剛剛放松下來的神父猝不及防,下意識的就說道:“三到四個月左右吧。”
說完了神父就知道自己洩露了情報,瞠目結舌的愣在那裏,不明白自己怎麽會将這樣重要的情報說出來。他哪知道劉佩運用的是現代心理學。
劉佩盤算着緩緩說道:“隻有三到四個月的糧食。如果是這樣的話,不論真假,我多發動幾次進攻,你們可以吃三、四個月的糧食最多能吃兩個月。因爲守城的人必須要吃飽,否則他們連跑都跑不動。你們的火藥還有多少?”

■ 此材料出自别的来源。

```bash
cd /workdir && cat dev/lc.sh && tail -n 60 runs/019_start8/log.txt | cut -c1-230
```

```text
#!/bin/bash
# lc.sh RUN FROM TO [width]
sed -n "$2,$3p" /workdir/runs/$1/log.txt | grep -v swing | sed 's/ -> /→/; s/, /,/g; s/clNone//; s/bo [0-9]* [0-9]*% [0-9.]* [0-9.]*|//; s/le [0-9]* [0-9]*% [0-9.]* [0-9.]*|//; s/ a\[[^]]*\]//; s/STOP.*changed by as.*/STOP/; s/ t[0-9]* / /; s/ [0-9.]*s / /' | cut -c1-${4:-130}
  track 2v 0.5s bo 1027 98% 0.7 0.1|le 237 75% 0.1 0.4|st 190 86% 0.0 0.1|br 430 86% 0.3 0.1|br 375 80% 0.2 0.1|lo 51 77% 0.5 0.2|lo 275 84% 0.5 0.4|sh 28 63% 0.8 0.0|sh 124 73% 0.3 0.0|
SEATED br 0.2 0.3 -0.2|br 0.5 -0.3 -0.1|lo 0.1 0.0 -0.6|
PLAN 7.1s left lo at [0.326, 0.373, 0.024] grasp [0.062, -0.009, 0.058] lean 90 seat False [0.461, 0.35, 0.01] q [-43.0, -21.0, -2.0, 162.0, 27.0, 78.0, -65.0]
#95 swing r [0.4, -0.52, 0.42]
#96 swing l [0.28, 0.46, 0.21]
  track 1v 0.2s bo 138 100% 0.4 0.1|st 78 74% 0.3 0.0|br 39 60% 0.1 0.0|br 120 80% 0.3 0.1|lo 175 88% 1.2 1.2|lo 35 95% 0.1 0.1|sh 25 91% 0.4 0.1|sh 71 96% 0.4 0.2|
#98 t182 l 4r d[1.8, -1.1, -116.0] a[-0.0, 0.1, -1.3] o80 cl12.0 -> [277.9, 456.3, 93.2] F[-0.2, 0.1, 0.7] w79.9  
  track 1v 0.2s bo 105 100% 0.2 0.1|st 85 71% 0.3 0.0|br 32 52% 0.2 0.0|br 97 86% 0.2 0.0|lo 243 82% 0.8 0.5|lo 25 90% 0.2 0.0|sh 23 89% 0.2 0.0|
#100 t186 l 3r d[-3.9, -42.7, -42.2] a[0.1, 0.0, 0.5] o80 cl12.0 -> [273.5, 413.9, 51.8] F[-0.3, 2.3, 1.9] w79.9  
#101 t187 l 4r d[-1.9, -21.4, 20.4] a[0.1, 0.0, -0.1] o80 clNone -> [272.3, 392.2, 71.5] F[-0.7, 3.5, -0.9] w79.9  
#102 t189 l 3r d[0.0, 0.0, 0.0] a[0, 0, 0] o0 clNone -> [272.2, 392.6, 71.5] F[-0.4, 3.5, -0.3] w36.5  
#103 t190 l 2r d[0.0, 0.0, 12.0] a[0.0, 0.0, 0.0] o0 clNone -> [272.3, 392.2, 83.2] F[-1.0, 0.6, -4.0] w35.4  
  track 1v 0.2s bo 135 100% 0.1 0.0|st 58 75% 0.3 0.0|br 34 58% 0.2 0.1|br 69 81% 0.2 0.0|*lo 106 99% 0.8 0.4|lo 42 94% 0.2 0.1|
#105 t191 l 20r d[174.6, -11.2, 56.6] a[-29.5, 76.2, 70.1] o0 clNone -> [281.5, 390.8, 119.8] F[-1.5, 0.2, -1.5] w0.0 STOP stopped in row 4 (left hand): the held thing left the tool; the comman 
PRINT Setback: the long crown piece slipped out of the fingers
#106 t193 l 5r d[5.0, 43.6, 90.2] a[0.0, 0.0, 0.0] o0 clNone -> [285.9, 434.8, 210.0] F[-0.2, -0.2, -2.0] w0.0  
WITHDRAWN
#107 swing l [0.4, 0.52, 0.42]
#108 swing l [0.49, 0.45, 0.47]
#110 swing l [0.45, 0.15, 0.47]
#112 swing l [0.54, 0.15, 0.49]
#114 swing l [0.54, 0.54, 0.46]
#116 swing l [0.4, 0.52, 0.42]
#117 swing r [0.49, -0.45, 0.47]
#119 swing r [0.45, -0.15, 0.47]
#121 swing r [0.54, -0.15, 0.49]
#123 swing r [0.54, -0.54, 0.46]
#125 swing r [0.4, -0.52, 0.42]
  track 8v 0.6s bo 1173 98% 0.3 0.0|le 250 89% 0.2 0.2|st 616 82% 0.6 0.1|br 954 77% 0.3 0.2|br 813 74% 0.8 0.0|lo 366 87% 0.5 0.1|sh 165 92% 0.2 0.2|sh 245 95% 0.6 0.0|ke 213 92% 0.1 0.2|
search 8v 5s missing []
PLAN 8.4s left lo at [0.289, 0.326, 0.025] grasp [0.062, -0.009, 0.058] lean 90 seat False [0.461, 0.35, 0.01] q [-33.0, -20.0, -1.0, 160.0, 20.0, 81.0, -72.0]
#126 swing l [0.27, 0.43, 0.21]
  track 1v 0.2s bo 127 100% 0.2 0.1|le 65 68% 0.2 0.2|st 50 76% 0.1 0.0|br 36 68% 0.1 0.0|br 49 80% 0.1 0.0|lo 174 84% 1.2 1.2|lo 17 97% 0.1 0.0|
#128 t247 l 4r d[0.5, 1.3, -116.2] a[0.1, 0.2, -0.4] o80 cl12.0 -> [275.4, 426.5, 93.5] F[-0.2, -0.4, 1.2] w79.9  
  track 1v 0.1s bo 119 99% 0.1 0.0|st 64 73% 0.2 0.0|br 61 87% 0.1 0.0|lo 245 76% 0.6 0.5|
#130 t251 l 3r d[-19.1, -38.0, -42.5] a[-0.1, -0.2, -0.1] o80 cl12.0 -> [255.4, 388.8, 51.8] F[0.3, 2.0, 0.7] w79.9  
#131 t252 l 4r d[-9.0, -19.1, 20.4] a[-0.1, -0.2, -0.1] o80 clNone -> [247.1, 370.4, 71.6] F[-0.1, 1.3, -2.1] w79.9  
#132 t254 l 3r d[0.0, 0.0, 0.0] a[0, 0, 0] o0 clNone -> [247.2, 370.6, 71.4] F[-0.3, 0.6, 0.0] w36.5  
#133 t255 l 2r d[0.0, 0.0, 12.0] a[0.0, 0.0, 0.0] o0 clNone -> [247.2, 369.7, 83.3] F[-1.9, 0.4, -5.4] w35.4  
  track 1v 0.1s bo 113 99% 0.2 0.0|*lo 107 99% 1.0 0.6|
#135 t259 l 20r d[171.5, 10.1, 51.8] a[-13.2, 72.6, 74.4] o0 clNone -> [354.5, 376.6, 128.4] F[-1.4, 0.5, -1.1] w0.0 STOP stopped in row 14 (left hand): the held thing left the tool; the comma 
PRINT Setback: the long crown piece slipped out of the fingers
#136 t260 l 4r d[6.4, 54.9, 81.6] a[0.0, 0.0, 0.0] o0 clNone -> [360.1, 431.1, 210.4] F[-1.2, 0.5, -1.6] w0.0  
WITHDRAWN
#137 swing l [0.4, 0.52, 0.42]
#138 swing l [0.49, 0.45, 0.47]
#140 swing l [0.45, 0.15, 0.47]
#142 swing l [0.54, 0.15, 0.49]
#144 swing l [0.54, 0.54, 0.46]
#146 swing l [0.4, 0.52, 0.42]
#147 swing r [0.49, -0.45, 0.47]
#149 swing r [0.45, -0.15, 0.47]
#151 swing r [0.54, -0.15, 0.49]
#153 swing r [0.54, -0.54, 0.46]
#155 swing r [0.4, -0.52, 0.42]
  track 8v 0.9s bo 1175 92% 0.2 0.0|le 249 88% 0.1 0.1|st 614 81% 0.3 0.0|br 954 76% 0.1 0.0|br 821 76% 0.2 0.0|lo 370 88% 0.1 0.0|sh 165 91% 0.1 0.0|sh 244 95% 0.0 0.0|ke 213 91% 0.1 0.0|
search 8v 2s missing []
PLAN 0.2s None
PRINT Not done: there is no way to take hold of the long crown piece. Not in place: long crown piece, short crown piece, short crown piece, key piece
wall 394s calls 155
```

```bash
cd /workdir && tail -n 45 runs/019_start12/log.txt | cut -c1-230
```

這時候神父說什麽也不肯上當了,閉緊了嘴巴拼命的搖頭。劉佩知道問不出什麽了,就直接向兩個侍衛示意。兩個侍衛立刻會意地抽出刀,一左一右的架在神父的脖子上。
神父根本就布什什麽堅強的人物,立刻将他所知道的東西通通交代了出來。等問完話,劉佩揮揮手,示意侍衛收回的刀。等脖子上的刀被收回了,神父一下子就軟癱在椅子上,渾身的汗将他黑色的長袍都濕透了!
劉佩沒有理他,他拿過身邊參謀的記錄開始翻看起來。同時在心裏盤算着攻打熱蘭遮城的計劃。現在看來,當初制定計劃時沒有貿然決定進攻熱蘭遮城是正确的。
荷蘭人在熱蘭遮城投入了極大的精力。堡壘修築的極爲堅固。想要攻破堡壘就得使用重炮長時間的轟擊才有可能成功。所以劉佩終于決定按照既定計劃行動。
劉佩看了一眼眼前縮成一團的神父,剛想下令把他丢回去。突然劉佩又對他有了新的想法,于是對兩名侍衛吩咐道:“給他安排個住的地方,再弄點吃的。别把他吓死了,明天還有用。”
參謀帶着兩個侍衛笑嘻嘻地拖着神父離開了。隻留下劉佩在房間裏翻動的記錄本。慢慢的,一個新計劃在劉佩心中形成了。
在日落的之前,吳毅洲的船隊終于趕到了。在他們到來之前,劉佩已經吩咐水手們搭建了一個臨時棧橋。所以他們上岸上得非常輕松。然後就迅速的在岸上紮下營地休息。
劉佩在交代完明天的事情後就回船上休息了。但是在休息之前,他還是指派了幾艘船隻值班,還命令值班巡邏的船隻,不定時的靠近島嶼向城堡裏面打幾炮,讓他們睡不安穩。
第二天清早,岸邊的營地開始活動起來。士兵們紛紛起來洗漱,整理行囊、武器。他們在昨天夜裏已經接到通知,說今天有一場戰鬥,對手不足兩百人。
士兵們知道這個情況很高興,因爲他們己方到達的陸戰士兵足足有800人!所以士兵們的信心很足。